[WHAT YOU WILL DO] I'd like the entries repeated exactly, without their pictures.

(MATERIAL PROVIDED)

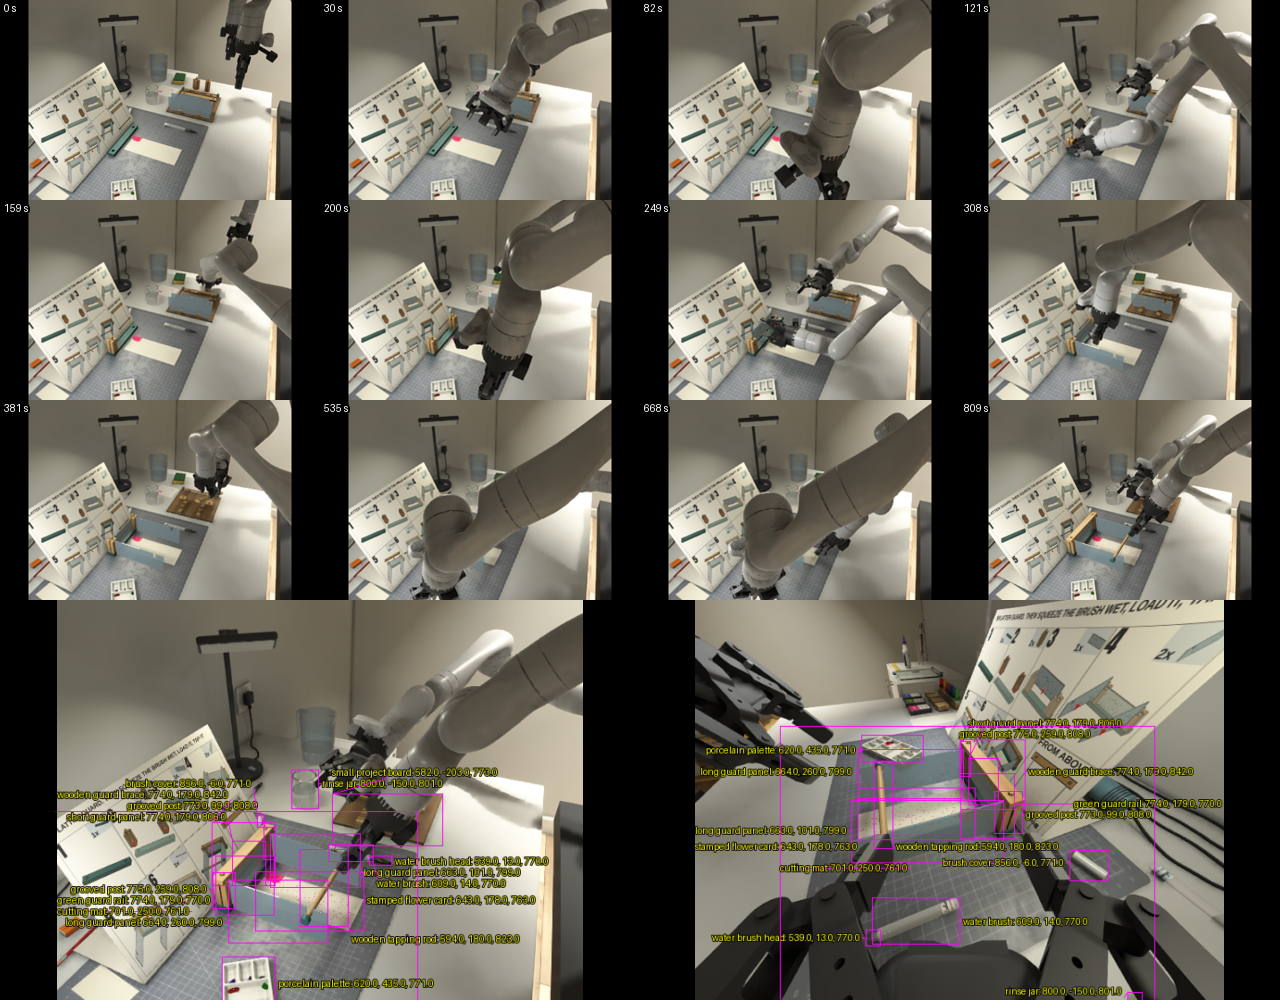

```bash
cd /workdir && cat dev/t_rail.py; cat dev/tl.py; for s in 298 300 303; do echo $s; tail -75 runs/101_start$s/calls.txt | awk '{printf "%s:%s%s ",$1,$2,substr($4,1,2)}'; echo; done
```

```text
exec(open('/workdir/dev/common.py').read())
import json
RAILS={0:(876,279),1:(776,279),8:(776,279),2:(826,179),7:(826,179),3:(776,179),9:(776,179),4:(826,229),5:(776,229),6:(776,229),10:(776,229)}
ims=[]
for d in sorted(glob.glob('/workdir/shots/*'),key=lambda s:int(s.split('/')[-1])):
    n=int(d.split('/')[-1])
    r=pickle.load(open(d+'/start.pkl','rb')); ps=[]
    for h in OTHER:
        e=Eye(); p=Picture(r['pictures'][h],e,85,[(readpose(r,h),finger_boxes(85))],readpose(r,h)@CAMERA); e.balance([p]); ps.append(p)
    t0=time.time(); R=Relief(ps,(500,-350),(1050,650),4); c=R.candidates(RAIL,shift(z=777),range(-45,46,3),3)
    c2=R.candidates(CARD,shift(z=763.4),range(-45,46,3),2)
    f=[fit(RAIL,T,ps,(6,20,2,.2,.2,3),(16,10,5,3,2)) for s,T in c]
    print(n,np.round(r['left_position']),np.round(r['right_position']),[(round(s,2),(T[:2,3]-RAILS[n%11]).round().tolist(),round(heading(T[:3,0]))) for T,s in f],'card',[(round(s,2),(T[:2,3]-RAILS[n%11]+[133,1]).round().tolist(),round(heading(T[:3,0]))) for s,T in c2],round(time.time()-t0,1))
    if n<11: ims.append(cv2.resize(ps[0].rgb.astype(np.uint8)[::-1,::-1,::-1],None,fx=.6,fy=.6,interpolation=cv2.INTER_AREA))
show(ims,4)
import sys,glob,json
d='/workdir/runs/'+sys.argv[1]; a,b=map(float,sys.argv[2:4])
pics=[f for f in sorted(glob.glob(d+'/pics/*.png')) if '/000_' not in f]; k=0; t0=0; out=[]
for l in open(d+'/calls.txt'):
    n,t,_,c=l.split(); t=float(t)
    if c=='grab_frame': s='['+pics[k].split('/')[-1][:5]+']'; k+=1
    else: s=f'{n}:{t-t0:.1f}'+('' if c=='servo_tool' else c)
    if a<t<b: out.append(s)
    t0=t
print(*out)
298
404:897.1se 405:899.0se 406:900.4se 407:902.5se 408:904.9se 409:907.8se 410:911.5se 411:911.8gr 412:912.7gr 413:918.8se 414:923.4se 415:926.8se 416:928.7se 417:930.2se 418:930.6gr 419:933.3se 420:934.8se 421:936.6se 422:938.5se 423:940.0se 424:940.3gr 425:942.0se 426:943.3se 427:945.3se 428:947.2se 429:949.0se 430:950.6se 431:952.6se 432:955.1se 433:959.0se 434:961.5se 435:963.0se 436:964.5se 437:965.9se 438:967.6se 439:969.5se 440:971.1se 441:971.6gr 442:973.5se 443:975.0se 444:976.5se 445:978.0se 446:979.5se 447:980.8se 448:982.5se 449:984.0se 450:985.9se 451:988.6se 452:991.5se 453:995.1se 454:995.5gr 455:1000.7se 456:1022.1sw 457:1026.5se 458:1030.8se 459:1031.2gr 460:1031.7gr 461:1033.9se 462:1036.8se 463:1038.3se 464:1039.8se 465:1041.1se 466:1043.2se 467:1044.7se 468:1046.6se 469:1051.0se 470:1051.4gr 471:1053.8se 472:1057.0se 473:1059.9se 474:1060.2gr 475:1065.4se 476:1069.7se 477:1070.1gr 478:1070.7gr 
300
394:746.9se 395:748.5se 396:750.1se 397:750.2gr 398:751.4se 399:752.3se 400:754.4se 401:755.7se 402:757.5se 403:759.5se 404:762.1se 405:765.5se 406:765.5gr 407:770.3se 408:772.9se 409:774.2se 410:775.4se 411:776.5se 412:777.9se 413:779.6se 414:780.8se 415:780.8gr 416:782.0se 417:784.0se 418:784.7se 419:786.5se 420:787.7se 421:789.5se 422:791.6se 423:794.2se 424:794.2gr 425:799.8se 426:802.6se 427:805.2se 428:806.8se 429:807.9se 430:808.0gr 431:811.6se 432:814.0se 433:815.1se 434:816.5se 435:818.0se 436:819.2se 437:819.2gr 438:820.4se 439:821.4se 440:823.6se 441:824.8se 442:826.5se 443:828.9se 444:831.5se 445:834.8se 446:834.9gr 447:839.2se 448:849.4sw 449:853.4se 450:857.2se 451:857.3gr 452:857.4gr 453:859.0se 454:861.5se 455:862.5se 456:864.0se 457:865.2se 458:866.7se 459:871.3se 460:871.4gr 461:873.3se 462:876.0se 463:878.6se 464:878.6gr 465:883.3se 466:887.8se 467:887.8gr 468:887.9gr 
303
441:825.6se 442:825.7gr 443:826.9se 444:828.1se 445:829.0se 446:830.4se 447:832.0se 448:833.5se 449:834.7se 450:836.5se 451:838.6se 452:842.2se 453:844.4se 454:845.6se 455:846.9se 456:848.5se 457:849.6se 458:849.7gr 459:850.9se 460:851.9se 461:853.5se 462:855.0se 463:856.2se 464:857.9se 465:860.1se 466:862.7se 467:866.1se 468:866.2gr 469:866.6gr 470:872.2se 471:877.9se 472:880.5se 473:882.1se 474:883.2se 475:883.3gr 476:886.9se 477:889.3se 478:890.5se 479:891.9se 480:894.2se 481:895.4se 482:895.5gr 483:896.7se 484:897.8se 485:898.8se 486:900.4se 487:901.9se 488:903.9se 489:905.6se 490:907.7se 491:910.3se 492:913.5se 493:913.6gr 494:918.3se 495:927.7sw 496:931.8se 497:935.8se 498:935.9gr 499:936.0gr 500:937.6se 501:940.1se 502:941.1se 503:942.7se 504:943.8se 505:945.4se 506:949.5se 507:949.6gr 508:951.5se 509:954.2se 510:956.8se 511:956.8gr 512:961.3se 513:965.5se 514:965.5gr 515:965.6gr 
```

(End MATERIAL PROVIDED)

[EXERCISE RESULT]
```bash
cd /workdir && cat dev/t_rail.py; cat dev/tl.py; for s in 298 300 303; do echo $s; tail -75 runs/101_start$s/calls.txt | awk '{printf "%s:%s%s ",$1,$2,substr($4,1,2)}'; echo; done
```

```text
exec(open('/workdir/dev/common.py').read())
import json
RAILS={0:(876,279),1:(776,279),8:(776,279),2:(826,179),7:(826,179),3:(776,179),9:(776,179),4:(826,229),5:(776,229),6:(776,229),10:(776,229)}
ims=[]
for d in sorted(glob.glob('/workdir/shots/*'),key=lambda s:int(s.split('/')[-1])):
    n=int(d.split('/')[-1])
    r=pickle.load(open(d+'/start.pkl','rb')); ps=[]
    for h in OTHER:
        e=Eye(); p=Picture(r['pictures'][h],e,85,[(readpose(r,h),finger_boxes(85))],readpose(r,h)@CAMERA); e.balance([p]); ps.append(p)
    t0=time.time(); R=Relief(ps,(500,-350),(1050,650),4); c=R.candidates(RAIL,shift(z=777),range(-45,46,3),3)
    c2=R.candidates(CARD,shift(z=763.4),range(-45,46,3),2)
    f=[fit(RAIL,T,ps,(6,20,2,.2,.2,3),(16,10,5,3,2)) for s,T in c]
    print(n,np.round(r['left_position']),np.round(r['right_position']),[(round(s,2),(T[:2,3]-RAILS[n%11]).round().tolist(),round(heading(T[:3,0]))) for T,s in f],'card',[(round(s,2),(T[:2,3]-RAILS[n%11]+[133,1]).round().tolist(),round(heading(T[:3,0]))) for s,T in c2],round(time.time()-t0,1))
    if n<11: ims.append(cv2.resize(ps[0].rgb.astype(np.uint8)[::-1,::-1,::-1],None,fx=.6,fy=.6,interpolation=cv2.INTER_AREA))
show(ims,4)
import sys,glob,json
d='/workdir/runs/'+sys.argv[1]; a,b=map(float,sys.argv[2:4])
pics=[f for f in sorted(glob.glob(d+'/pics/*.png')) if '/000_' not in f]; k=0; t0=0; out=[]
for l in open(d+'/calls.txt'):
    n,t,_,c=l.split(); t=float(t)
    if c=='grab_frame': s='['+pics[k].split('/')[-1][:5]+']'; k+=1
    else: s=f'{n}:{t-t0:.1f}'+('' if c=='servo_tool' else c)
    if a<t<b: out.append(s)
    t0=t
print(*out)
298
404:897.1se 405:899.0se 406:900.4se 407:902.5se 408:904.9se 409:907.8se 410:911.5se 411:911.8gr 412:912.7gr 413:918.8se 414:923.4se 415:926.8se 416:928.7se 417:930.2se 418:930.6gr 419:933.3se 420:934.8se 421:936.6se 422:938.5se 423:940.0se 424:940.3gr 425:942.0se 426:943.3se 427:945.3se 428:947.2se 429:949.0se 430:950.6se 431:952.6se 432:955.1se 433:959.0se 434:961.5se 435:963.0se 436:964.5se 437:965.9se 438:967.6se 439:969.5se 440:971.1se 441:971.6gr 442:973.5se 443:975.0se 444:976.5se 445:978.0se 446:979.5se 447:980.8se 448:982.5se 449:984.0se 450:985.9se 451:988.6se 452:991.5se 453:995.1se 454:995.5gr 455:1000.7se 456:1022.1sw 457:1026.5se 458:1030.8se 459:1031.2gr 460:1031.7gr 461:1033.9se 462:1036.8se 463:1038.3se 464:1039.8se 465:1041.1se 466:1043.2se 467:1044.7se 468:1046.6se 469:1051.0se 470:1051.4gr 471:1053.8se 472:1057.0se 473:1059.9se 474:1060.2gr 475:1065.4se 476:1069.7se 477:1070.1gr 478:1070.7gr 
300
394:746.9se 395:748.5se 396:750.1se 397:750.2gr 398:751.4se 399:752.3se 400:754.4se 401:755.7se 402:757.5se 403:759.5se 404:762.1se 405:765.5se 406:765.5gr 407:770.3se 408:772.9se 409:774.2se 410:775.4se 411:776.5se 412:777.9se 413:779.6se 414:780.8se 415:780.8gr 416:782.0se 417:784.0se 418:784.7se 419:786.5se 420:787.7se 421:789.5se 422:791.6se 423:794.2se 424:794.2gr 425:799.8se 426:802.6se 427:805.2se 428:806.8se 429:807.9se 430:808.0gr 431:811.6se 432:814.0se 433:815.1se 434:816.5se 435:818.0se 436:819.2se 437:819.2gr 438:820.4se 439:821.4se 440:823.6se 441:824.8se 442:826.5se 443:828.9se 444:831.5se 445:834.8se 446:834.9gr 447:839.2se 448:849.4sw 449:853.4se 450:857.2se 451:857.3gr 452:857.4gr 453:859.0se 454:861.5se 455:862.5se 456:864.0se 457:865.2se 458:866.7se 459:871.3se 460:871.4gr 461:873.3se 462:876.0se 463:878.6se 464:878.6gr 465:883.3se 466:887.8se 467:887.8gr 468:887.9gr 
303
441:825.6se 442:825.7gr 443:826.9se 444:828.1se 445:829.0se 446:830.4se 447:832.0se 448:833.5se 449:834.7se 450:836.5se 451:838.6se 452:842.2se 453:844.4se 454:845.6se 455:846.9se 456:848.5se 457:849.6se 458:849.7gr 459:850.9se 460:851.9se 461:853.5se 462:855.0se 463:856.2se 464:857.9se 465:860.1se 466:862.7se 467:866.1se 468:866.2gr 469:866.6gr 470:872.2se 471:877.9se 472:880.5se 473:882.1se 474:883.2se 475:883.3gr 476:886.9se 477:889.3se 478:890.5se 479:891.9se 480:894.2se 481:895.4se 482:895.5gr 483:896.7se 484:897.8se 485:898.8se 486:900.4se 487:901.9se 488:903.9se 489:905.6se 490:907.7se 491:910.3se 492:913.5se 493:913.6gr 494:918.3se 495:927.7sw 496:931.8se 497:935.8se 498:935.9gr 499:936.0gr 500:937.6se 501:940.1se 502:941.1se 503:942.7se 504:943.8se 505:945.4se 506:949.5se 507:949.6gr 508:951.5se 509:954.2se 510:956.8se 511:956.8gr 512:961.3se 513:965.5se 514:965.5gr 515:965.6gr 
```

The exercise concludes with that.